Date: 2003-Nov-02 05:15:36 Okay, I've figured out a nifty solution using "-", sqrt, and log2. I'll let Mikhael post this solution when he's ready. If anyone wants to try figuring out my solution, the problem is this: Express any integer >= 2 using only one 2, and up to two distinct operations. (As I already hinted, I happened to use trigonometric functions, but there may be non-trigonemetric approaches as well. The trigonometric functions I would consider valid are sin, cos, tan, csc, sec, cot, and their inverses (asin, acos, atan, acsc, asec, and acot). You can work in whatever angle system you want (radians, degrees, or gradients). I know of 2 solutions.

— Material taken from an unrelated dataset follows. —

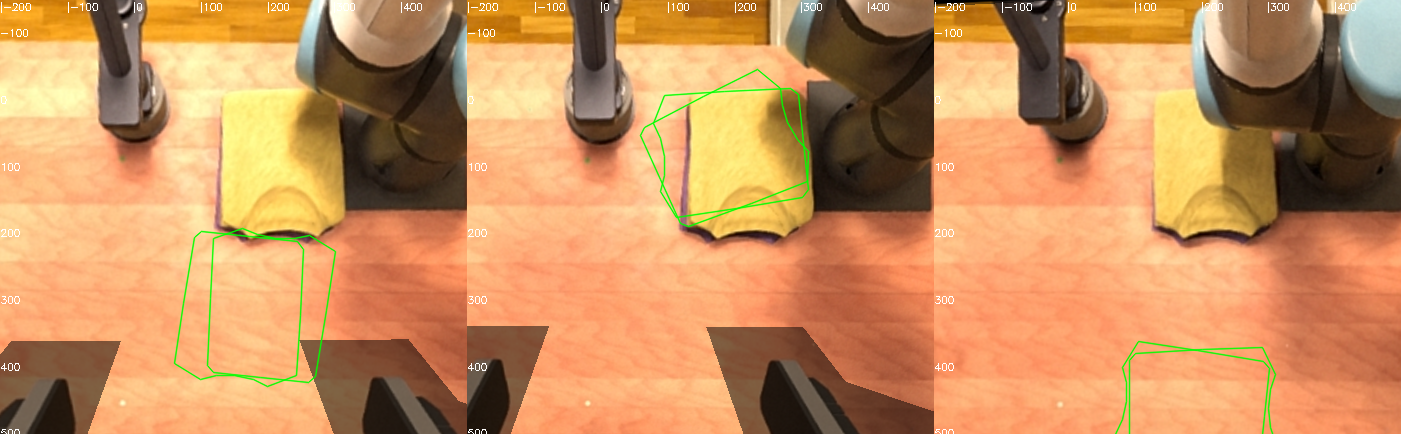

Date: 2003-Nov-02 09:21:32 The original solution follows. Very elegant. The tall thing is sqrt(). To express 2003, use 2003 square roots. _____ /_____ //_____ ///_____ ////_____ /////_____ //////_____ 7 = - log log VVVVVVV 2 2 2 You may verify this by typing "perl" in your shell and pasting this code: sub log2 { log($_[0]) / log(2) } # perl does not have log_2, only log_e print -log2(log2(sqrt(sqrt(sqrt(sqrt(sqrt(sqrt(sqrt(2)))))))));

Date: 2003-Nov-02 19:23:05 Similar to Mikhael's original solution, given a natural number n, use n iterations of sqrt(): n = log log 2 2 sqrt(sqrt(...sqrt(2)...))

Date: 2003-Nov-03 16:56:16 This problem was beautiful :) . Thanks.

Date: 2003-Nov-03 20:51:10 I tried to post before, but I guess the system went down when I was trying. The solution is quite elegant, I like it. There's one remaining question in my mind: how do you solve the problem using the trig functions, as mentioned before? I'd like to see that solution as well.